Limites?





Les "limites" de l'ontophanie numérique

Quand l'expérience de la psychanalyse rencontre les expériences liées à l'Internet un ensemble de questions arrive nécessairement, certaines auraient tendance à se poser en termes de limites. Ce que je crois, c'est que penser vraiment les limites est une expérience impossible avec cet "objet" qu'est l'Internet. Personne ne sait ce que les mondes numériques sont vraiment en ce moment, ni ce qu'ils produiront dans 3 ou 4 ans, et encore moins plus tard. Je propose plutôt d'essayer de saisir ce qui se trouve "entamé" par l'existence de l'Internet, quand il s'agit d' une pratique que l'on connait bien, ce qui se trouve "déplacé", ce qui apparait comme "impensé" ou insuffisamment pensé , et d'en tirer les conséquences.
C'est pour poser les limites du concept-clé de son livre "L'Etre et L'Ecran" que Stéphane Vial évoque la psychanalyse dans sa conclusion: "quoiqu'elle propose une phénoménologie miraculeuse de l'expérience d'exister....l'ontophanie numérique a des limites..". Et pour approcher ces "limites", il note que: "il existe des formes d'expériences existentielles..qui sont incommensurables avec l'ontophanie numérique, comme l'expérience de la tendresse maternelle, de l'intimité amoureuse, ou encore de la cure psychanalytique". Ces "points de butée" , la méthode employée (phénoménologique) dans tout le livre les rendait facilement prévisibles. Et en retour, ils éclairent le parti pris du livre (priorité à "l'apparaitre").

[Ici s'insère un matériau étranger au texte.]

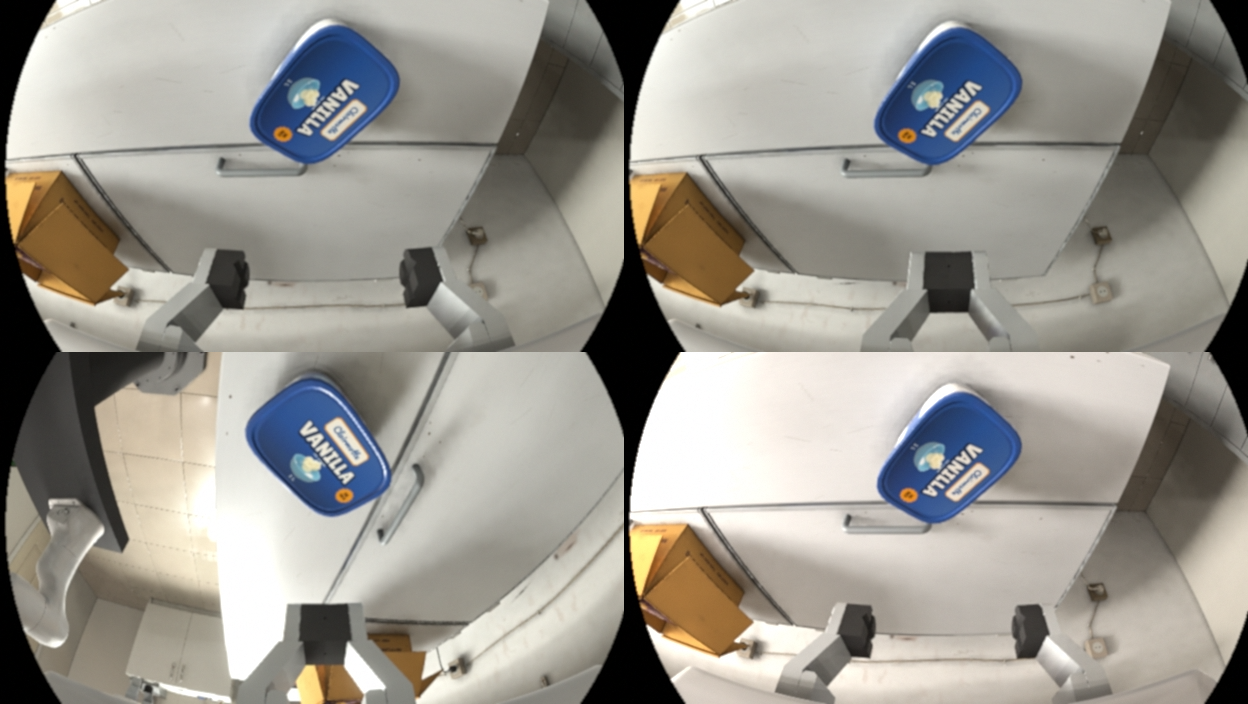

Pour cerner cet "incommensurable", Stéphane Vial propose d'opposer "l'ontophanie du face à face" à "l'ontophanie numérique". Citant ma page déjà ancienne ( 2007) le non-virtualisable de la psychanalyse il affirme que ce que j'appelle "présence authentique" , seule l'aura phénoménologique de l'ontophanie du face à face peut la donner. Mais une telle extension du "concept" d'ontophanie pour y placer la psychanalyse est bien inutile car on retrouve ce "geste" (ou des opérations apparentées) dans toutes les polémiques qui ont opposé et opposent phénoménologues et psychanalystes sur ce qu'est l'inconscient. En introduisant la cure psychanalytique comme "réserve", Stéphane Vial indique un point de butée à l'extension généralisée de ce qu'il propose comme "ontophanie numérique" et en cela , je suis d'accord avec lui. Mais en proposant pour cette expérience l'idée d'ontophanie du face à face (et son aura), il maintient la prédominance de "l'apparaitre". La co-présence(dissymétrique) dans la séance de psychanalyse et surtout le "travail" avec l'inconscient qui s'y produit sont ainsi bien mal "approchés" (comme c'est le cas dans la plupart des phénoménologies), et l'opposition qui a été posée comme point de départ ("incommensurable") se trouve radicalement relativisée.

Mais si cette expression est réductrice, la description de l'expérience psychanalytique comme expérience phénomenotechniquement produite l'est encore davantage. Pour S.Vial, elle est produite par le truchement de ces appareils que sont "le divan, le fauteuil et les quatre murs du cabinet":"le cabinet de l'analyste est un appareil qui fonde la possibilité de l'apparaitre de l'inconscient et de l'insight". L'apparaitre de l'inconscient ? puis-je dire que l'inconscient peut "apparaitre" tout seul ? un peu n'importe où? un rêve, un lapsus...autre chose...Disons (pour aller vite) que les conditions pour analyser les formations de l'inconscient et leurs effets ne résultent pas automatiquement du dispositif "un divan, un fauteuil et quatre murs", car ce dispositif est loin de constituer à lui seul "l'outil" de la psychanalyse. L'outil de la psychanalyse, c'est l'interprétation, rendue possible par ce qui se passe dans le "transfert-contre-transfert" (divan ou non). Disons que ce qui caractérise la "technique psychanalytique", c'est un travail conjugué d'écoute et de parole pour lequel il faut "un psychanalyste" c'est-à-dire quelqu'un qui se soit formé à la capacité d'entendre ce qui se dit quand "un psychanalysant" associe, et un psychanalysant qui associe dans le temps présent de la séance. On ne voit guère en quoi le numérique pourrait ici agir comme "révélateur" de ce qu'est l'expérience psychanalytique, si ce n'est a contrario: l'expérience du temps que l'on peut faire dans une séance de trois quarts d'heure maintes fois répétée peut permettre de mieux saisir ce que le vécu de la temporalité sur l'Internet a de superficiel et d'accéléré.